Sancho Ramírez, con los ojos encendidos de ira y el rostro crispado, salió de su tienda con pasos apresurados decidido a lanzar a su ejército contra el de Rodrigo.
La batalla tuvo lugar en las afueras de Morella el 14 de agosto de 1084. Por segunda vez en apenas dos años Rodrigo derrotó a Sancho Ramírez, capturó a más de dos mil prisioneros y obligó a huir al rey de Aragón y a su aliado de Lérida. Puso en libertad a la mayoría y con dieciséis nobles cautivos regresó hacia Zaragoza, donde ya se conocía la noticia de su nueva victoria.
El rey, acompañado de su familia, salió a recibirle a la villa de Fuentes de Ebro, a unas cuantas millas aguas abajo de la capital. Volvió a ser aclamado como un héroe en su segunda entrada triunfal en la ciudad. Inmediatamente detrás del rey y de Rodrigo caminaban Ramón Dalmacio, obispo de Roda, el señor de Alquézar y el mayordomo del rey de Aragón, tres de los dieciséis rehenes retenidos tras la batalla de Morella. En el campo de la Almozara se organizaron diversos festejos y torneos y el vino y los dulces corrieron por doquier a cuenta de las arcas reales. Todos los ojos de los musulmanes andalusíes se volvieron hacia el campeón cristiano que guerreaba bajo los estandartes del islam. Aquí comenzó a forjarse su leyenda a los gritos enfervorecidos de «sid, sidi!». Y así, los nombres de «león», «sid», y «mi señor», «sidi», se unieron para siempre en la persona de Rodrigo, el Cid.
Una tarde de aquel verano Juan leía en el jardín de su casa del arrabal un tratado del médico judío Abú-l-Walid titulado Kitab al-Taljis, en el que se exponían los medicamentos más simples y su forma de empleo. Jalid había salido a comprar fruta y verdura. Regresó antes de lo previsto acompañado por un criado de Yahya ibn al-Sa'igh:
—Señor, me he tropezado camino del mercado con este criado del señor Yahya que venía hacia aquí para trasladaros un mensaje.

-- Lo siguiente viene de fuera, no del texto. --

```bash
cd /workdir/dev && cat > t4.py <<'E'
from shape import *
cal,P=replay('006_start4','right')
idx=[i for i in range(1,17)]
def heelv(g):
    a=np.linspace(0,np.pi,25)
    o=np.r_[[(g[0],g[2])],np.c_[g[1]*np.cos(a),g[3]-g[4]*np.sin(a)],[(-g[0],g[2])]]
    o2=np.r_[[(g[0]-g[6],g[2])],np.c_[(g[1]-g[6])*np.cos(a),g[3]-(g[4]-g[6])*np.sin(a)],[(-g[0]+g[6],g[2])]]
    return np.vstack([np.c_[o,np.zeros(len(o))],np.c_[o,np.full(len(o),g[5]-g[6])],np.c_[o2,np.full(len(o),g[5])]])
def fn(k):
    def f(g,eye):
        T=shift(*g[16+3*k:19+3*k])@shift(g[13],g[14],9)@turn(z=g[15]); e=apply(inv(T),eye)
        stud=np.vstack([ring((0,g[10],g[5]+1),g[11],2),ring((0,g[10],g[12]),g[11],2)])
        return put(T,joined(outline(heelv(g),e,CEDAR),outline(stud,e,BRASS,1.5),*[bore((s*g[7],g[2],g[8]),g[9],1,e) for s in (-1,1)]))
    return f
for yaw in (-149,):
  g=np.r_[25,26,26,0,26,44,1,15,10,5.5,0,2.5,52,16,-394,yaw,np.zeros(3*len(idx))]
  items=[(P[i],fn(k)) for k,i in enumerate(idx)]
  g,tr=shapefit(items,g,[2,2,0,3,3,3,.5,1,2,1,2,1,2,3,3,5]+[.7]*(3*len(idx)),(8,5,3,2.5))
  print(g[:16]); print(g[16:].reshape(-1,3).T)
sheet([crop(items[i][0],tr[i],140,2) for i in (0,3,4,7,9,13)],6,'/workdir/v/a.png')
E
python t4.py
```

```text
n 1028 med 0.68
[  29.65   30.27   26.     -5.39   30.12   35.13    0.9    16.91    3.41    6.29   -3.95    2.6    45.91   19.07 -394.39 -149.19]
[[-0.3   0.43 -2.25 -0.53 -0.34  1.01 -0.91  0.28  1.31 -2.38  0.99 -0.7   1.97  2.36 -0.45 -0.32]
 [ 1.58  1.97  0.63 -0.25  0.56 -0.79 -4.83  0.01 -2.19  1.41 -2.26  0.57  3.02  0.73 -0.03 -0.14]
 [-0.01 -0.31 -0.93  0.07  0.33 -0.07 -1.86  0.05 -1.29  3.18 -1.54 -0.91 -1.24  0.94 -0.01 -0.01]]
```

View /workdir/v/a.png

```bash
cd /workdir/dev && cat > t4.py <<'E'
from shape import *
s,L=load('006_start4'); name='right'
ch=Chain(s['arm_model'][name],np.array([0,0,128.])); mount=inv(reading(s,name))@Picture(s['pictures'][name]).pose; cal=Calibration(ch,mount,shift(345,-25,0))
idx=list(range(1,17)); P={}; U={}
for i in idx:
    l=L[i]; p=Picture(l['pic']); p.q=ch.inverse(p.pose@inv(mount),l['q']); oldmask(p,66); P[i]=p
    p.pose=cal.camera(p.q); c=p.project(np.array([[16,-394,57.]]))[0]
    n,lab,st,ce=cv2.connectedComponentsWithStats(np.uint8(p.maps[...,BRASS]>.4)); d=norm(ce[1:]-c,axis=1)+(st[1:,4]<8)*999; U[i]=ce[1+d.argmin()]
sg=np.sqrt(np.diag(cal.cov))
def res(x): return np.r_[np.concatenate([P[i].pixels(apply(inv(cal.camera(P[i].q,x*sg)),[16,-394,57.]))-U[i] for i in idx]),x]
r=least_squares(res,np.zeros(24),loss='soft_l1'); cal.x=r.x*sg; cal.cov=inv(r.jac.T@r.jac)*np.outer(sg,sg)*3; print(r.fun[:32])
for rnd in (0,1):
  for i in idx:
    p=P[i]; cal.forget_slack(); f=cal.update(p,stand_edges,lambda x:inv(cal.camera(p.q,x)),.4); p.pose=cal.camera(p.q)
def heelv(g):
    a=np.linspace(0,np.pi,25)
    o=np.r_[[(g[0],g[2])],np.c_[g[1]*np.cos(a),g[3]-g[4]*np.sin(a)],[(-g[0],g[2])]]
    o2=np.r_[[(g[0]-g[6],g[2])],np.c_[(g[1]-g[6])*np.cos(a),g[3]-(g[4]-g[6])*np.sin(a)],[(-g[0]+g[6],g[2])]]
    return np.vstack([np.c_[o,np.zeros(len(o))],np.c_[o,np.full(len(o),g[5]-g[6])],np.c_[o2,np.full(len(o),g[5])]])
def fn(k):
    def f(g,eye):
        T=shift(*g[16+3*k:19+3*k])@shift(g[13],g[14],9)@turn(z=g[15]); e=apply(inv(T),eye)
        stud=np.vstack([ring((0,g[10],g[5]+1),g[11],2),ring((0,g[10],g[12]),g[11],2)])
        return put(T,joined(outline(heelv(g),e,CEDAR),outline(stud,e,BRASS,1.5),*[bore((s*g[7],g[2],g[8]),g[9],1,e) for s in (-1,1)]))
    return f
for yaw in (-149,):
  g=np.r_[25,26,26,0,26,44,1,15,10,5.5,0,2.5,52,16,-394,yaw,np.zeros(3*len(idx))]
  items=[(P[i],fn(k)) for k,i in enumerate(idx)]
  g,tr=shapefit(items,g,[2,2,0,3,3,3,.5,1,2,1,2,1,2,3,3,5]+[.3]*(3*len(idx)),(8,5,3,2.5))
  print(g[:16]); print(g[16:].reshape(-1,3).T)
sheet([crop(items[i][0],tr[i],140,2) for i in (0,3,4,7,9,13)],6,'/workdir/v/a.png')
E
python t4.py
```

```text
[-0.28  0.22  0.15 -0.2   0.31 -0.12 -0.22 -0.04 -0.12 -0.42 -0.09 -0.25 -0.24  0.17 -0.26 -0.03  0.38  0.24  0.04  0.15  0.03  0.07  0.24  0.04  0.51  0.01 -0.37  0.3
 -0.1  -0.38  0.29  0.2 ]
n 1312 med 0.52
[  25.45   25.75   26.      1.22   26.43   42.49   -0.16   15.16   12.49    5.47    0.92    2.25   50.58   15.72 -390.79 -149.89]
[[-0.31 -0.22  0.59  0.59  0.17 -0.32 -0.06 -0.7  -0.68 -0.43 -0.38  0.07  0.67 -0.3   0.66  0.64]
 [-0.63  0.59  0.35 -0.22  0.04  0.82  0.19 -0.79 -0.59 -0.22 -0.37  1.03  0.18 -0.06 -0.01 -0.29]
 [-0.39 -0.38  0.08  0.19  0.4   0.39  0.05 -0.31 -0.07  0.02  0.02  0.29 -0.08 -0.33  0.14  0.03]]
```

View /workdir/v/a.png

—Me han encargado que os comunique que mi dueño se encuentra muy enfermo. Sus hijos están ahora con él en casa. Hace ya varios días que no se sentía bien pero desde ayer por la tarde agoniza.
—¡Claro!, ahora me explico por qué Abú Bakr ha faltado al observatorio.
El brillante hijo de Yahya, a quien había educado Juan, acababa de completar su formación en la escuela palatina. Había cumplido veintiún años y estaba trabajando con el eslavo en el observatorio, aportando sus conocimientos de física y matemáticas, aunque mostraba una mayor inclinación hacia la música, la poesía y la filosofía.
Juan acudió en cuanto pudo a casa de su antiguo dueño. Yahya sufría un acceso de fiebre complicado con vómitos y temblores. Hacía un intenso calor que los criados mitigaban regando constantemente el suelo de las habitaciones y agitando enormes abanicos de palmas.